PLASMA-MEMBRANE ATPASE ACTION AFFECTS SEVERAL STRESS TOLERANCES OF SACCHAROMYCES-CEREVISIAE AND SCHIZOSACCHAROMYCES-POMBE AS WELL AS THE EXTENT AND DURATION OF THE HEAT-SHOCK RESPONSE

The pma1.1 mutations of Saccharomyces cerevisiae and Schizosaccharomyces pombe decrease plasma-membrane ATPase activity. This study investigated how they affect different stress tolerances, and the extent and duration of the heat-shock response. pma1.1 mutants exhibited higher resistance to ethanol and osmotic stress, but lower tolerance to ultraviolet damage, as compared to wild-type cells. pma1.1 mutations also increased tolerance of the lethal temperature of 48°C in cells in which no heat-shock response had been induced. However, after induction of a heat-shock response and elevated thermotolerance by a 25-38°C upshift, then maintaining cells at 38°C for 40 min, pma1.1 lowered subsequent tolerances of much higher lethal temperatures.

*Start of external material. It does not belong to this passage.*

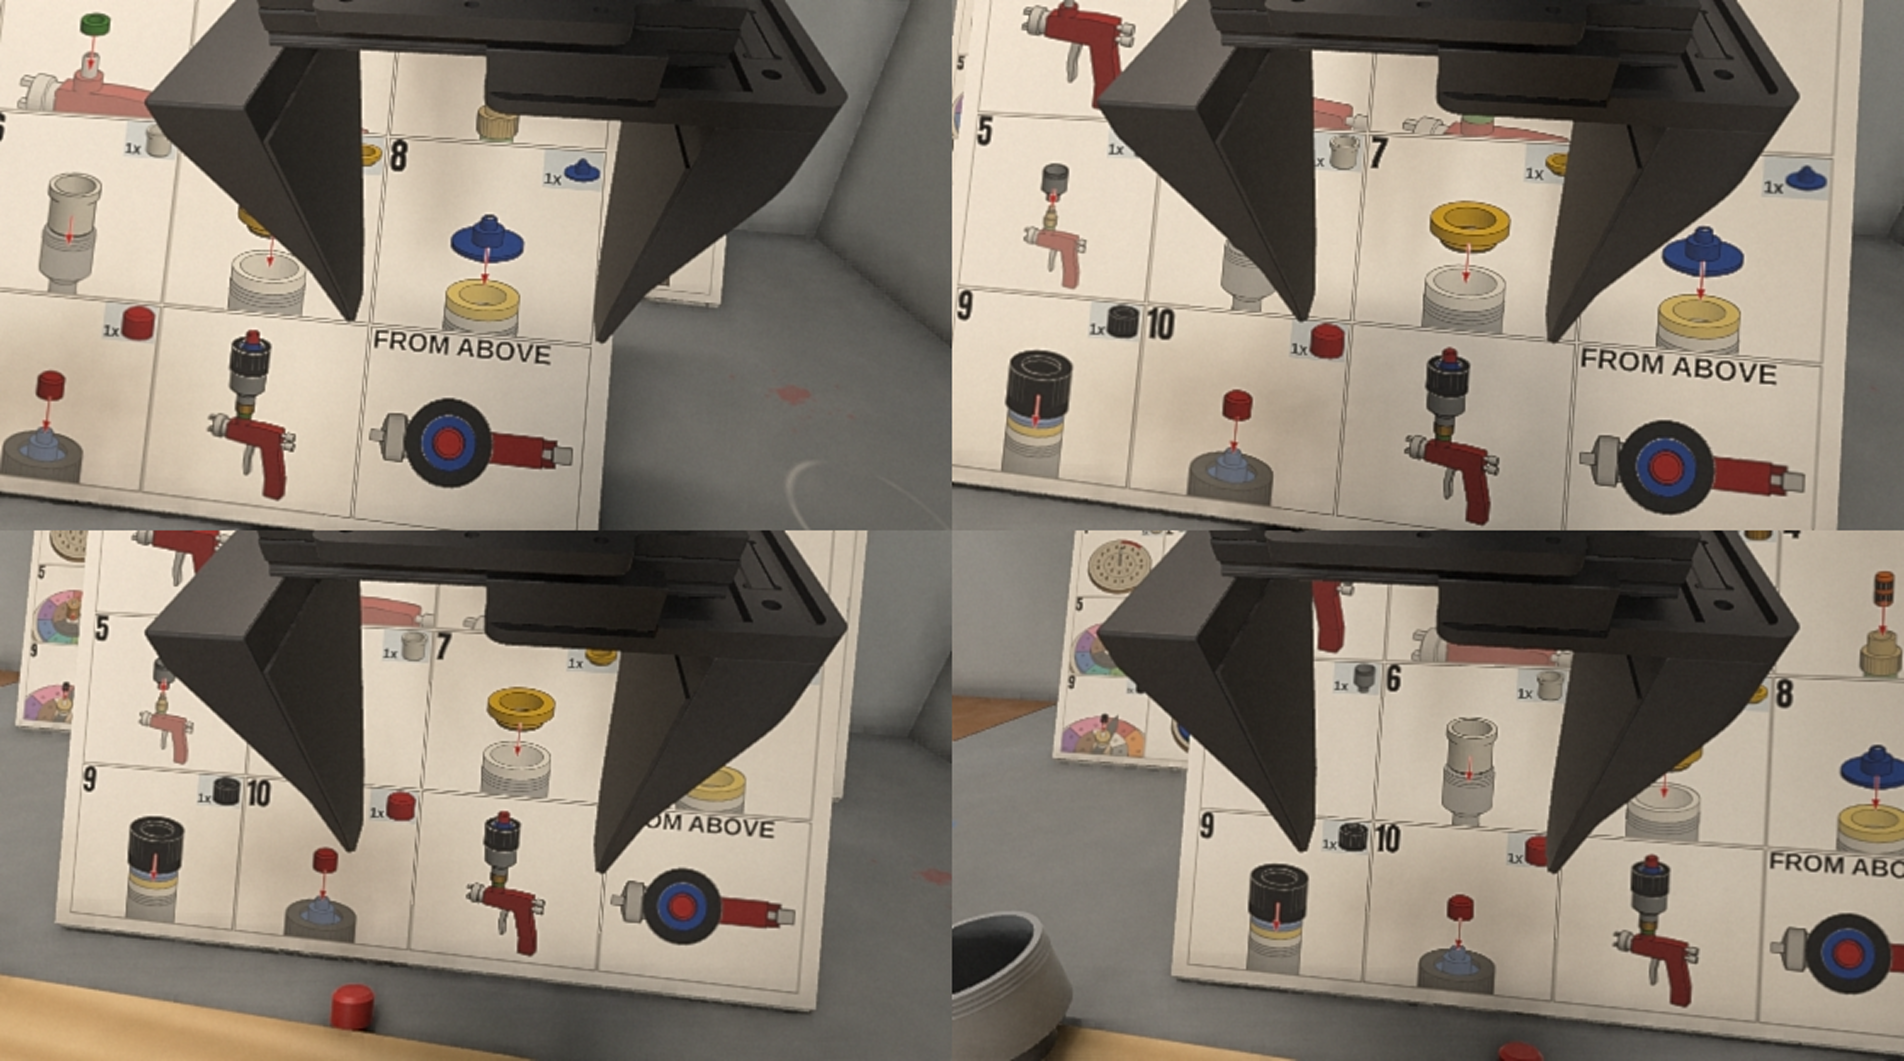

Analysis of pulse-labelled S. cerevisiae proteins revealed reduced heat-shock protein synthesis in the pma1.1 mutant after a 25-38°C heat shock. This may explain the greater increases in thermotolerance in wild-type as compared to pma1.1 cells after both were given identical 25-38°C shocks. With more severe treatment (25-42°C), heat-shock protein synthesis in wild-type cells, although initially high, was switched off more rapidly than in the pma1.1 mutant. These results indicate that plasma-membrane ATPase action exerts a major influence over several stress tolerances, as well as the extent and duration of heat-shock protein synthesis following induction of the heat-shock response.